平成29年改正前民法下では、連帯債務が真正連帯債務と不真正連帯債務に分類され、真正連帯債務についてのみ民法上の連帯債務の規定(436条以下)が適用されると理解されていたため、不真正連帯債務である共同不法行為者の損害賠償責任については民法上の連帯債務の規定は適用されず、その結果、弁済による債務消滅以外の事由については、共同不法行為者の一人に生じた事由は他の共同不法行為者に対してその効力を生じないとされていた。
しかし、平成29年改正民法下では、連帯債務が真正連帯債務に一本化されたため、改正前民法下において不真正連帯債務と理解されていた連帯債務関係についても、民法上の連帯債務の規定が適用されることとなった。その一環として、共同不法行為者の損害賠償債務についても、連帯債務の規定が適用される。その結果、共同不法行為者の損害賠償債務について、弁済による債務消滅以外の事由についても、絶対的効力が認められる余地がある。
441条本文は、「第438条、第439条第1項及び前条に規定する場合を除き、連帯債務者の1人について生じた事由は、他の連帯債務者に対してその効力を生じない。
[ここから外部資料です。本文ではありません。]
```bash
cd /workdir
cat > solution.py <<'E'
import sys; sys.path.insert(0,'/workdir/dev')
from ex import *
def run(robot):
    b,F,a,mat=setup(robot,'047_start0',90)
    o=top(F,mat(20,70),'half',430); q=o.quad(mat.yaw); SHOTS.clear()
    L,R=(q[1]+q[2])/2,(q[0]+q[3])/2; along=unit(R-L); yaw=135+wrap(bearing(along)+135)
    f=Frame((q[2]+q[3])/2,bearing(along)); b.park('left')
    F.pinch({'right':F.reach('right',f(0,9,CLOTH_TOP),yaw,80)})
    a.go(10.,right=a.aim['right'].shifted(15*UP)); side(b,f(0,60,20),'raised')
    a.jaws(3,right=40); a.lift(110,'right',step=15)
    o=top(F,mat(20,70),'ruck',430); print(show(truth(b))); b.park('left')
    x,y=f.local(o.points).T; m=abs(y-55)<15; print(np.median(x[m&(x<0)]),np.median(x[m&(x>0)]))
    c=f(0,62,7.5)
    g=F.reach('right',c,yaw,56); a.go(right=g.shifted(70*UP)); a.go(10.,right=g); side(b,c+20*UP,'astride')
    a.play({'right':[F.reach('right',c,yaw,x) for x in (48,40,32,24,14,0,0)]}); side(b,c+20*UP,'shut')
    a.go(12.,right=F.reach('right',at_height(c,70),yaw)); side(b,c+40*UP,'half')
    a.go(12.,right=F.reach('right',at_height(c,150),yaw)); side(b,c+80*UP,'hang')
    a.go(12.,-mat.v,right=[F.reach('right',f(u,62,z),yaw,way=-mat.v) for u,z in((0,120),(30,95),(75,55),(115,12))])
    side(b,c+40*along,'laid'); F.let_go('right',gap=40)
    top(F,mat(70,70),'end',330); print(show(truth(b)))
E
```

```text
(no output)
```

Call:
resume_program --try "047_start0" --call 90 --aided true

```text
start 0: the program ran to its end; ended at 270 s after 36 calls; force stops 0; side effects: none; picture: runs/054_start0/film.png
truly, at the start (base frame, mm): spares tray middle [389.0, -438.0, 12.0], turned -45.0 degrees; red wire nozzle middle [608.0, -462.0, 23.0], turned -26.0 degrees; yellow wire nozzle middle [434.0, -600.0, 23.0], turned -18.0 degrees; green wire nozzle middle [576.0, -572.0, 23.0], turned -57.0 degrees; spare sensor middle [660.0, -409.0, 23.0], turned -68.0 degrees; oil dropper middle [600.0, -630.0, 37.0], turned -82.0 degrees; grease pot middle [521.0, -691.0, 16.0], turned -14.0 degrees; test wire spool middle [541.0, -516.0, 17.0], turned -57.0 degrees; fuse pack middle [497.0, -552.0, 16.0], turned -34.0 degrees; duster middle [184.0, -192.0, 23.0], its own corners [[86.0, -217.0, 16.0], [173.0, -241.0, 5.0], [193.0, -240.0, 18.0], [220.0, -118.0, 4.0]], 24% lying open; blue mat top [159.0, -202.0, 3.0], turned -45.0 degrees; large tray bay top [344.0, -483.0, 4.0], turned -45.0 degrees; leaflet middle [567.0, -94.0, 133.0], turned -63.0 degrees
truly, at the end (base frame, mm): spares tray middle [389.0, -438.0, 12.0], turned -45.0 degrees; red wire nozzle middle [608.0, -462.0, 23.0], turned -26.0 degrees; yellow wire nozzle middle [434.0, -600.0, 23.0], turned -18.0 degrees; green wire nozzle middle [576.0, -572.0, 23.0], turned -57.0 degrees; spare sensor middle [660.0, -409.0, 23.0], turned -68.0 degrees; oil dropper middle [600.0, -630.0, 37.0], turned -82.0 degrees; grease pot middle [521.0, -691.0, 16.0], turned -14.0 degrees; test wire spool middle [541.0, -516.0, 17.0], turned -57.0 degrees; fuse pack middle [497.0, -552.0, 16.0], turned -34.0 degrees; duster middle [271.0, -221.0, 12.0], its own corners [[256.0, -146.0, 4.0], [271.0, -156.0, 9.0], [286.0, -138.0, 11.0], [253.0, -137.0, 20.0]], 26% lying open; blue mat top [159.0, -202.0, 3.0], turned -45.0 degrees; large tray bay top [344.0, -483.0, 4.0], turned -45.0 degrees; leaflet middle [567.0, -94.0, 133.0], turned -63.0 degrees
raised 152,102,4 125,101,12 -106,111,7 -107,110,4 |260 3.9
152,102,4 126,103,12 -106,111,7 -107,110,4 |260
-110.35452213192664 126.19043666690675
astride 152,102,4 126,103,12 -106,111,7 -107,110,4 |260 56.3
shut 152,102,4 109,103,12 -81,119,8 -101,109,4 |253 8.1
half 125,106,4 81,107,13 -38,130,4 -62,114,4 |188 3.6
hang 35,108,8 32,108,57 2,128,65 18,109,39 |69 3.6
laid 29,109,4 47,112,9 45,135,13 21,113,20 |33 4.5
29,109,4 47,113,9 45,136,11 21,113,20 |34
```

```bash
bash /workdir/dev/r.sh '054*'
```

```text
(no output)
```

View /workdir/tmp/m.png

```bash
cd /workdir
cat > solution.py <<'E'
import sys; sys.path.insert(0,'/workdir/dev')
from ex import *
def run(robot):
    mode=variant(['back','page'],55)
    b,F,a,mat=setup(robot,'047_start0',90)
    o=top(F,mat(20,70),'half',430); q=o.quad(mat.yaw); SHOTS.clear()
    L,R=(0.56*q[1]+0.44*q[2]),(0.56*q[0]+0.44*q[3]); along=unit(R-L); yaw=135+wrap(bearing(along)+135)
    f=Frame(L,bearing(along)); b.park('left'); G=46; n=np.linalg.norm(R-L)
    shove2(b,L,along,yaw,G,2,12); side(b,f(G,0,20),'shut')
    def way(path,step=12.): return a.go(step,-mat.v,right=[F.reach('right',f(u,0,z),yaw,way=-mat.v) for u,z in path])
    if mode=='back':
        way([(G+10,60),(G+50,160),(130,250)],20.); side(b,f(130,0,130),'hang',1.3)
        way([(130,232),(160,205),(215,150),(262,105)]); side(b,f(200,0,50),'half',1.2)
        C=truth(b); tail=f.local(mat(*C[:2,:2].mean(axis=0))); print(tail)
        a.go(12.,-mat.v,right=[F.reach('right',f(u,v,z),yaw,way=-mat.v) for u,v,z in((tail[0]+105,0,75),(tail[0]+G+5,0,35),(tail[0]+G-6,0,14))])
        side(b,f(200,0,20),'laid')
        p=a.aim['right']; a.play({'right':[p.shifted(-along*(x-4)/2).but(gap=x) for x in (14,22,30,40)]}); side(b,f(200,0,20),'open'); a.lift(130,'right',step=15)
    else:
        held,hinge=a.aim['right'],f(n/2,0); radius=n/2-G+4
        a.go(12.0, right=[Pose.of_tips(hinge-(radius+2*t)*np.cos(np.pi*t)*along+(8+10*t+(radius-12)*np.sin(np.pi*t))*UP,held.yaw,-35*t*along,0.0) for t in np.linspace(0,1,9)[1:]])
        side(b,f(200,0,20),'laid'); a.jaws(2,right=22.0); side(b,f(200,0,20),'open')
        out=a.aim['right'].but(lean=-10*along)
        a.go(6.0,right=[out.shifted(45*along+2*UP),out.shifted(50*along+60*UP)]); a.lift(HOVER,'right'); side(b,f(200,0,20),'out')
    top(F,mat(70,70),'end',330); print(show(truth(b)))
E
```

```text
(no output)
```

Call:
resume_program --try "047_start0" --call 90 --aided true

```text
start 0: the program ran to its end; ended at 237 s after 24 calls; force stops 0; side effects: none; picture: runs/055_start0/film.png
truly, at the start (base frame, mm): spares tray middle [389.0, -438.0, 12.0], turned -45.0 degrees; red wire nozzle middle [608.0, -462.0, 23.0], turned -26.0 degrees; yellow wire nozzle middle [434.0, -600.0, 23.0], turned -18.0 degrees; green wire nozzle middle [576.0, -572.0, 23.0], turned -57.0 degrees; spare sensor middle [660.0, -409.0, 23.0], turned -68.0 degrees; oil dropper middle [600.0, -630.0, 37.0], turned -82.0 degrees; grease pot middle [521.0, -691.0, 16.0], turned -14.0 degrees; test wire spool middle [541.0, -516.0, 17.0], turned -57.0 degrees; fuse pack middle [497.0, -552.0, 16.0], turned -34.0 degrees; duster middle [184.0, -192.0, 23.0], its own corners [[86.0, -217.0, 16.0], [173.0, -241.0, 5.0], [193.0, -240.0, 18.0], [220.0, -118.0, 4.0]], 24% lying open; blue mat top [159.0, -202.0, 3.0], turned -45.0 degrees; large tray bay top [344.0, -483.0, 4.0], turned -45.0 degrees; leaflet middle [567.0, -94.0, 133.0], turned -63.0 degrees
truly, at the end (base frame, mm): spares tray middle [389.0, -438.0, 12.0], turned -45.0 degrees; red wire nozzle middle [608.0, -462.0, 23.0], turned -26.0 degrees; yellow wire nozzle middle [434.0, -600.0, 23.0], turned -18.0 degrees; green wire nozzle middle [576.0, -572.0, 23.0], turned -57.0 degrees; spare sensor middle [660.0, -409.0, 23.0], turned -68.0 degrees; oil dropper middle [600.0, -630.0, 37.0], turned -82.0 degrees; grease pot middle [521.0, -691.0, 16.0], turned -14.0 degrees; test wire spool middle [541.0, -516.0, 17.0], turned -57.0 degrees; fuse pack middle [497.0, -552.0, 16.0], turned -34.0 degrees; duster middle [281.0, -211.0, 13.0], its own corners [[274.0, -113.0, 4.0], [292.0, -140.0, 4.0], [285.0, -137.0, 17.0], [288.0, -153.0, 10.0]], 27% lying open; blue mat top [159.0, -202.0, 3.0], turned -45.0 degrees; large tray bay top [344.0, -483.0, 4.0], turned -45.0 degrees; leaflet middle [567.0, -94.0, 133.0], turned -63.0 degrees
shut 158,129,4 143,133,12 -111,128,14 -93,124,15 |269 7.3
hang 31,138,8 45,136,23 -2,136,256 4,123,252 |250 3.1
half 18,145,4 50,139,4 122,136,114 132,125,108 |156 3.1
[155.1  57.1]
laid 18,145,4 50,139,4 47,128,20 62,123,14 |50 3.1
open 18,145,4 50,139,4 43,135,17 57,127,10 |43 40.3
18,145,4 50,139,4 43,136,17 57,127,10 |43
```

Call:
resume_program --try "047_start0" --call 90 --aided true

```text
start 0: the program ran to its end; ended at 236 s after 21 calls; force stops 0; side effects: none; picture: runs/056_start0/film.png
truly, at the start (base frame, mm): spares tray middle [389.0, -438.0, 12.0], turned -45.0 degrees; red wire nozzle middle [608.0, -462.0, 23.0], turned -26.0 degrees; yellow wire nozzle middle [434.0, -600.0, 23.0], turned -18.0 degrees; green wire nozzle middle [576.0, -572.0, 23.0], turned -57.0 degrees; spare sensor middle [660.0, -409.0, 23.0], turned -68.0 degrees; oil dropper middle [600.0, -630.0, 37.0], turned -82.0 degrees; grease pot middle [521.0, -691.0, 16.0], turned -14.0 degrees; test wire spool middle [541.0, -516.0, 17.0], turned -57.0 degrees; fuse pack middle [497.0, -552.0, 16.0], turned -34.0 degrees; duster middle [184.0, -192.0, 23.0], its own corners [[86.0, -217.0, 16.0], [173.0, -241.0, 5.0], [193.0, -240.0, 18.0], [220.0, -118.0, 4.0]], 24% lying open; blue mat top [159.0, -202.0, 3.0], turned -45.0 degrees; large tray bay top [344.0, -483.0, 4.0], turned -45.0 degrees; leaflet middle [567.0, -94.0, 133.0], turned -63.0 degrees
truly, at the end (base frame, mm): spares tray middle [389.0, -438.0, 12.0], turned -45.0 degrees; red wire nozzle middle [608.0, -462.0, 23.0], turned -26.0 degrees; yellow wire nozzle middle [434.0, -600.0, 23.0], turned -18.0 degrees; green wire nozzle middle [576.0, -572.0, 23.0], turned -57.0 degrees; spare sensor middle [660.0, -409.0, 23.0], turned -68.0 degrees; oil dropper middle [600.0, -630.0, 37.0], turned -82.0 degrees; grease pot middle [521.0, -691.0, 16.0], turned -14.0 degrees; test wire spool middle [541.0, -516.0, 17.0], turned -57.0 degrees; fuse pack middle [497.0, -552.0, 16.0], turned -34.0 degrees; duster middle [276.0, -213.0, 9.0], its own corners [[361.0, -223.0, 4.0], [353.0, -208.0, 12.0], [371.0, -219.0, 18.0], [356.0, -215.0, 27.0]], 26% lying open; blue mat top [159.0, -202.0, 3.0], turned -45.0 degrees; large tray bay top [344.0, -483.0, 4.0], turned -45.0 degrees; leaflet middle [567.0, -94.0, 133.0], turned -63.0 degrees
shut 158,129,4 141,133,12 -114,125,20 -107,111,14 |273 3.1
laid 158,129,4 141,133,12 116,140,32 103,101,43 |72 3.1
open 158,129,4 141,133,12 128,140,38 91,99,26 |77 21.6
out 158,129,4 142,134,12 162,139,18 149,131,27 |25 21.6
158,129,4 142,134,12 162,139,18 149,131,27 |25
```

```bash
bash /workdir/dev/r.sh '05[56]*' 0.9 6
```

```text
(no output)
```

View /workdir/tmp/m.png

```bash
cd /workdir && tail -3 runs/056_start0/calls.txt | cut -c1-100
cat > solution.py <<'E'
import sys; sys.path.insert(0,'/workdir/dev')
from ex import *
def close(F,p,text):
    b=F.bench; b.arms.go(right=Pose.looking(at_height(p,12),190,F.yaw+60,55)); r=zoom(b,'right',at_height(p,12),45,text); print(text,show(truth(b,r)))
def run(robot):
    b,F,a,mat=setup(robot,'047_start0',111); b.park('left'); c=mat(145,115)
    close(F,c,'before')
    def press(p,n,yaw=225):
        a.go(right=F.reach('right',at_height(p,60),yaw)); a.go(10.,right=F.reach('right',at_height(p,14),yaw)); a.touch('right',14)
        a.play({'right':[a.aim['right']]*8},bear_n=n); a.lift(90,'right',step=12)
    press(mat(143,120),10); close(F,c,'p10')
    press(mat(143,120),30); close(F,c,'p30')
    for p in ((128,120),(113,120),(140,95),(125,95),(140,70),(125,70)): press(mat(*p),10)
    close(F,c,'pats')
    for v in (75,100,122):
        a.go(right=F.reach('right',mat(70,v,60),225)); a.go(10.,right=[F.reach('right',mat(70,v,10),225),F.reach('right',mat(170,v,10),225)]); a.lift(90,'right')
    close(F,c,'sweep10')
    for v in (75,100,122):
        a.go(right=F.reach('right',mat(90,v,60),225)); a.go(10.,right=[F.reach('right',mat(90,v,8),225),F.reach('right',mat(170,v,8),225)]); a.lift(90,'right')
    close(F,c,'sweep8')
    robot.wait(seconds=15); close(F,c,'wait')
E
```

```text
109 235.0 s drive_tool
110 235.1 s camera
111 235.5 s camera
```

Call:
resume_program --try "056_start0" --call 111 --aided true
」として相対的効力の原則を定めており、連帯債務における絶対的効力事由は、更改(438条)、相殺等(439条)及び混同(440条)に限られているから、「裁判上の請求」による消滅時効の完成猶予(147条1項1号)は相対的効力を有するにとどまる。
したがって、CがAに対して訴訟を提起した場合であっても、「裁判上の請求」による消滅時効の完成猶予の効力は、Bには生じない。よって、BのCに対する損害賠償債務については、消滅時効の完成は猶予されない。
(H24 司法 第7問 エ)
AとBが連帯債務を負う場合において、Aが全部の負担部分を有するときは、Bが債権者に対して債務を承認しても、Aの債務について消滅時効は更新せず、その消滅時効が完成しても、Bは債務を免れることができない。
(H24 司法 第7問 オ)
AとBが夫婦の場合、Aが自己の単独名義でCと日常の家事に関して契約を締結して債務を負ったとき、CのAに対する債権の裁判上の請求により、CのBに対する債権の消滅時効も完成が猶予される。
(正答) ✕
(解説)
761条本文は、「夫婦の一方が日常の家事に関して第三者と法律行為をしたときは、他の一方は、これによって生じた債務について、連帯してその責任を負う。」と規定している。したがって、Aが自己の単独名義でCと「日常の家事に関して」契約を締結して債務を負ったとき、その債務についてA及びBは連帯債務者となる。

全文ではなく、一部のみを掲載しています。